Dalam masa dua tahun perencanaan, perancangan, dan pembangunan pasca tsunami 2005-2006 oleh UPLINK di Propinsi Aceh tak terhitung berapa kali sesi pelatihan dan bekerja partisipatif dijalankan. Ini mencakup kegiatan pendataan warga yang selamat, pemetaan kampung, pengukuran lahan, perancangan desain rumah yang meliputi kategori rumah bawah dan rumah panggung, perencanaan fasum dan fasos di kampung termsuk meunasah dan masjid, pelatihan manajemen pembangunan rumah, hingga pelatihan produksi bata pres stabilized soil-cement blocks (SSB) dalam rangka menyiasati kelangkaan bata bakar tradisional, sebuah upaya menyediakan sendiri bahan bangunan yang ramah lingkungan.
Mengingat kembali kunjungan pribadi ke kampung-kampung ini di akhir 2014 lalu, anak-anak bermain dan bercengkrama di lingkungan jalan dan halaman kampung. Generasi pasca tsunami telah lahir dan tumbuh kembang. Kelak mereka mewarisi rumah-rumah dan kampung. Ada kesan, jumlah populasi kampung-kampung ini tidak banyak berubah. Memang tsunami telah menyapu rata-rata 90% penduduk wilayah ini. Tentunya perlu beberapa generasi untuk menjadikan kampung ramai seperti sebelum tsunami.

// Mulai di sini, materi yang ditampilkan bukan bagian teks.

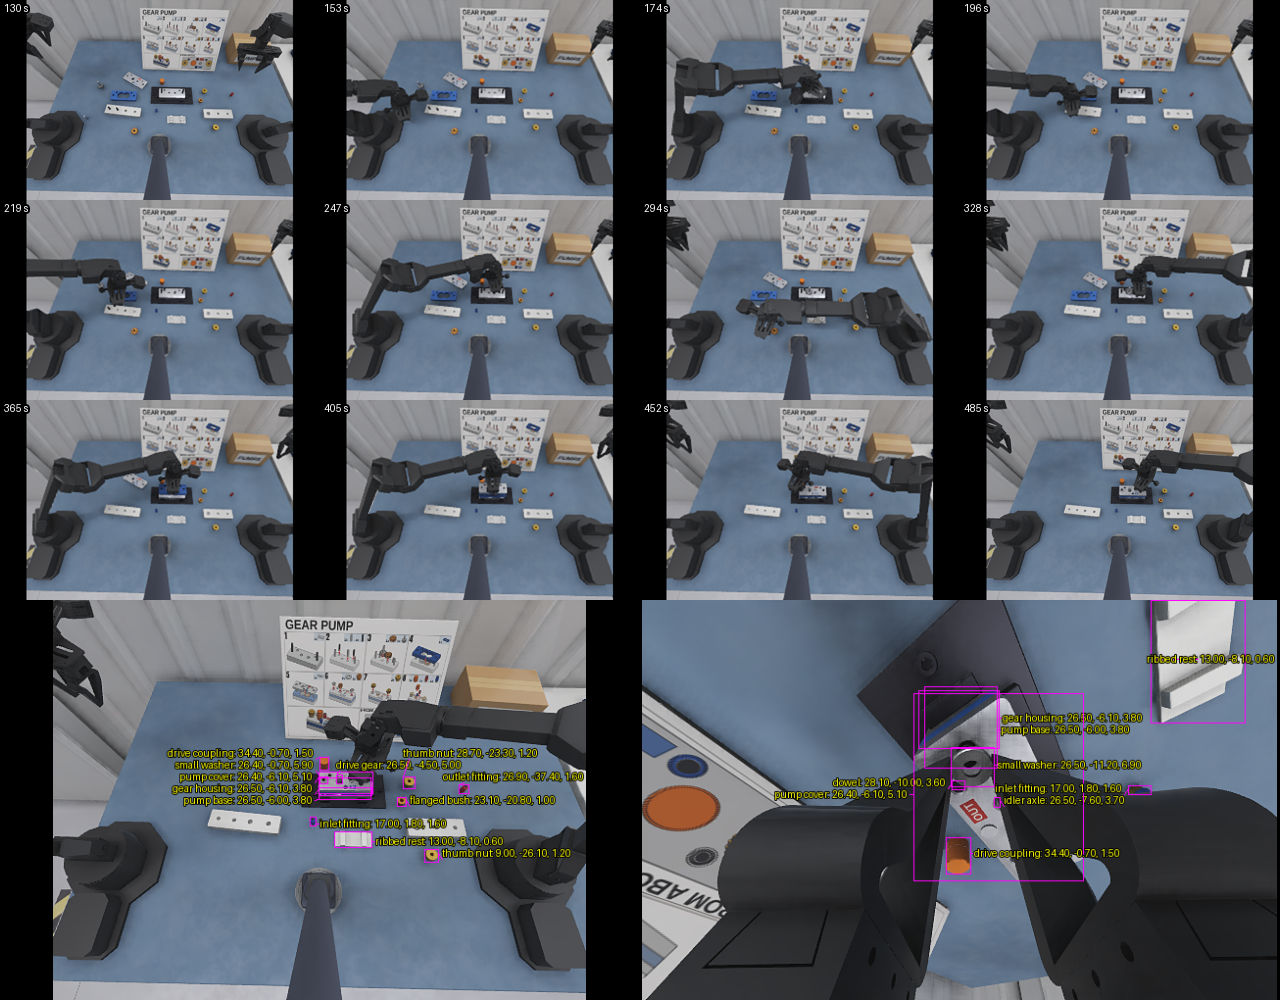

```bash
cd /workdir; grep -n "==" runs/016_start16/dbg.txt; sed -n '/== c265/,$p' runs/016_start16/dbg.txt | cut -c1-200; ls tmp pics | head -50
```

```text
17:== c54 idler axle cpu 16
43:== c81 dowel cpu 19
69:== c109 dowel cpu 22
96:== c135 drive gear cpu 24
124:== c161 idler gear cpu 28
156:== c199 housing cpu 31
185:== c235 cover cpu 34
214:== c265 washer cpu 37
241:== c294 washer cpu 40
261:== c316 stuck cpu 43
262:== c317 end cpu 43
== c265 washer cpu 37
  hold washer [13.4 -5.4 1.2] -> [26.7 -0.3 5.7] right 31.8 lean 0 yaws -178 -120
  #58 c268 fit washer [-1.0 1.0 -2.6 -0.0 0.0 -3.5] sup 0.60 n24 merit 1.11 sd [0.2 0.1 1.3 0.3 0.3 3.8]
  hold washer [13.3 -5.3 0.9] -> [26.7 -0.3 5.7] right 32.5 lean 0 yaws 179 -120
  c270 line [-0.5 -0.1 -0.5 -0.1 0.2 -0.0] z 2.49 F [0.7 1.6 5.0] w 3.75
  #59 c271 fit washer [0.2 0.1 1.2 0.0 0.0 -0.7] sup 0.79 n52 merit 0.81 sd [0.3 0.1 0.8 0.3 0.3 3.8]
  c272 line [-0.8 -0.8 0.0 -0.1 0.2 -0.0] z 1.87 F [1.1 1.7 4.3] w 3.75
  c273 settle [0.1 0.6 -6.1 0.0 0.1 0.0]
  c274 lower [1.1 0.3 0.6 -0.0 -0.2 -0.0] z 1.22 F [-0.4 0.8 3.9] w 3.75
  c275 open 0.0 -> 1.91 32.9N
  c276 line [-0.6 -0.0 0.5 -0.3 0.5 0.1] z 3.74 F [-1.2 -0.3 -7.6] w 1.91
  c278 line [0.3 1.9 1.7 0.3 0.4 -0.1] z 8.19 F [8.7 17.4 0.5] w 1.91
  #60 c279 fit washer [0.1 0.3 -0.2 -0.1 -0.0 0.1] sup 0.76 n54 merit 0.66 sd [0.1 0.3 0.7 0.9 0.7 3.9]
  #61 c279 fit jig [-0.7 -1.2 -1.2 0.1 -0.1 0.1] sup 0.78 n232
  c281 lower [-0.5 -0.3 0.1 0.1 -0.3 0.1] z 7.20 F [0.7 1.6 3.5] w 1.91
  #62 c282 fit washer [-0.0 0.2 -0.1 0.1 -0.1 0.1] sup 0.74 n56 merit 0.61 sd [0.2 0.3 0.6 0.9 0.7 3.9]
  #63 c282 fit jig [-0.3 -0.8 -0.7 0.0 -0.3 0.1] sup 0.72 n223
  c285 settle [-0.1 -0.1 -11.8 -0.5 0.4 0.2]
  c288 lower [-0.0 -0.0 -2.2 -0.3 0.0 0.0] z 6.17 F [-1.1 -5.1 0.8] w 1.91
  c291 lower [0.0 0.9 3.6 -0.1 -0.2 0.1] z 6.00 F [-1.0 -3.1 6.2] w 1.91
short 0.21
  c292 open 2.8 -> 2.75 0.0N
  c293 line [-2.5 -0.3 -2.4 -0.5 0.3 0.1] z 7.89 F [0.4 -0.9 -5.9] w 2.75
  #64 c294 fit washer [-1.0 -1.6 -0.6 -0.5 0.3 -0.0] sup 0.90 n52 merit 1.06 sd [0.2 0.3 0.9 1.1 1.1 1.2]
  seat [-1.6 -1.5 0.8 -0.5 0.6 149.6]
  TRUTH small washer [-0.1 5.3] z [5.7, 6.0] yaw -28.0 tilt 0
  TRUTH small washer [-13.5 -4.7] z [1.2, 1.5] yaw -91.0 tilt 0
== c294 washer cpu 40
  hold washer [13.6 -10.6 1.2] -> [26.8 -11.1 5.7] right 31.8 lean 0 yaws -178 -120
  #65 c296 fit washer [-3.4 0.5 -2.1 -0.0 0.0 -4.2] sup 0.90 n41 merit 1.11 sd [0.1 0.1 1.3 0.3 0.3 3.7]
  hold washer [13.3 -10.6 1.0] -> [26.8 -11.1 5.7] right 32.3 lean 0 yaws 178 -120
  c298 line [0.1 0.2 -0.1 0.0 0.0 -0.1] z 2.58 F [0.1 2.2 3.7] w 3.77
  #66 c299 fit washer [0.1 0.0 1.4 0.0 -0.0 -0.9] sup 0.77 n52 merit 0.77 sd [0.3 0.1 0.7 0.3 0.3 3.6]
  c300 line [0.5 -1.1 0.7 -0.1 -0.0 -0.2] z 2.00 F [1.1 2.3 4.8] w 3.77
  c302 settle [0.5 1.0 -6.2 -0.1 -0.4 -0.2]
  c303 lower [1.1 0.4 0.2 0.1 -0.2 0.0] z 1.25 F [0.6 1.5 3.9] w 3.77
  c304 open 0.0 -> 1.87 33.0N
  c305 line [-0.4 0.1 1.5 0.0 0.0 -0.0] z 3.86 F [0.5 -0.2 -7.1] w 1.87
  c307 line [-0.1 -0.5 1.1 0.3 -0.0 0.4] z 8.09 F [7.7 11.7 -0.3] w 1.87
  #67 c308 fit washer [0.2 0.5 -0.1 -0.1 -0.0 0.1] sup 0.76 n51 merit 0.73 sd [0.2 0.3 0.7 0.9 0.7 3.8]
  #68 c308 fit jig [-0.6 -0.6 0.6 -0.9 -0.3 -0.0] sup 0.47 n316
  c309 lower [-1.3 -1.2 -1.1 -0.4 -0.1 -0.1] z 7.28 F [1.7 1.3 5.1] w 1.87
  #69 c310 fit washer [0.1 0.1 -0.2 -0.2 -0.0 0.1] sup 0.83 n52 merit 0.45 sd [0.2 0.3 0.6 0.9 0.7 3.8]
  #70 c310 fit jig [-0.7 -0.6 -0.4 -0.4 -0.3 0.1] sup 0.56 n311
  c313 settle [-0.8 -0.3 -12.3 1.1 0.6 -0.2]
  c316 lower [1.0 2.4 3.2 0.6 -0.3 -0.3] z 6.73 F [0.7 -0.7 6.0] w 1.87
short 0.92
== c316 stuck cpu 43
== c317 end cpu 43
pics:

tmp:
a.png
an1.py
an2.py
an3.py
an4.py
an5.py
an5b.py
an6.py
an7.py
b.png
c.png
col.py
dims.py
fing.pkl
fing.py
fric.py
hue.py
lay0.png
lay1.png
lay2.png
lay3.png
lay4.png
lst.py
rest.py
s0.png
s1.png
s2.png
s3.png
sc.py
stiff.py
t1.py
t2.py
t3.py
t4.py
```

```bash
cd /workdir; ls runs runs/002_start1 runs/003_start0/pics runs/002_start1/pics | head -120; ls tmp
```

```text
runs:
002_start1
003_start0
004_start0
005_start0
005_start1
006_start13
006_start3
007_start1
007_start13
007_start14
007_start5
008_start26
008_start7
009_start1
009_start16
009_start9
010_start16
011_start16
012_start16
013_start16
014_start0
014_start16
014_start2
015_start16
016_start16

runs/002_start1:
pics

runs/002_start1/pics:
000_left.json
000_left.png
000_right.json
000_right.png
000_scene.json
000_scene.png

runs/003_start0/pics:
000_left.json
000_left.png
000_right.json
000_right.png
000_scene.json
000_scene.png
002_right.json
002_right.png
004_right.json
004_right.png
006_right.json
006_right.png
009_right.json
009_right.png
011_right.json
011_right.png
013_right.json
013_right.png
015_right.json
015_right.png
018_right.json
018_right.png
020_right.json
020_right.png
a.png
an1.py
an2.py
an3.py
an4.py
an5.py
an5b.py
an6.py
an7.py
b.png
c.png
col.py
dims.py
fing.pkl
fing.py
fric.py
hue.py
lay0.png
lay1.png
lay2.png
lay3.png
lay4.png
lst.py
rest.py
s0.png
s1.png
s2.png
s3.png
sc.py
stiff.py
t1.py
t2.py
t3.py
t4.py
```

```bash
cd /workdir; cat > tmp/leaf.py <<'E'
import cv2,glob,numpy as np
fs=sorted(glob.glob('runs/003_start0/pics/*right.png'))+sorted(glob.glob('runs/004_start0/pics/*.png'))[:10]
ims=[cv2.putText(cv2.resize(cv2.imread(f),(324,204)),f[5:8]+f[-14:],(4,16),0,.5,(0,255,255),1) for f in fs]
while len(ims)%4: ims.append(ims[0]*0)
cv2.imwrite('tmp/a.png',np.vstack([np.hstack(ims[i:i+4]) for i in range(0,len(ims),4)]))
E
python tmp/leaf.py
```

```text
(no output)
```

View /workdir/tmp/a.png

Tampak adanya perubahan pada rumah-rumah pasca tsunami. Banyak diantaranya ditujukan untuk memenuhi pertumbuhan kebutuhan ruang. Rumah bawah tumbuh secara horisontal sampai semua ruang kosong pada lahan penuh terbangun. Rumah panggung tumbuh secara lebih spesifik dan terkendali, sehingga lahan masih memiliki pekarangan. Adakalanya ruang kosong bawah panggung berubah menjadi garasi mobil. Maka ruang bawah yang dimaksudkan sebagai ruang sosial, kini telah berubah menjadi ruang privat untuk menyimpan barang milik pribadi. Suatu fenomena yang semakin lazim, semakin dekat rumah dengan kota.
Selain itu ada pula rumah-rumah yang terbengkalai karena ditinggal penghuninya. Menurut para tetangga, sebagian penyintas memilih untuk pergi selamanya dan bergabung dengan keluarga mereka yang tinggal di luar kota Banda Aceh. Memang suasana di kampung pesisir di saat hujan, saat badai di musim angin Barat, terkadang menghadirkan rasa ngeri. Terlebih mengingat gempa bumi yang bisa saja hadir di bumi Aceh setiap saat, seperti halnya yang terjadi di Pidie Jaya pada 7 Desember lalu. Maka, jika trauma tak kunjung pergi, pilihan tempat bermukim adalah pilihan untuk memperoleh rasa betah, kerasan. Sudah barang tentu di bawah naungan rumah yang tetap aman di saat terjadi gempa.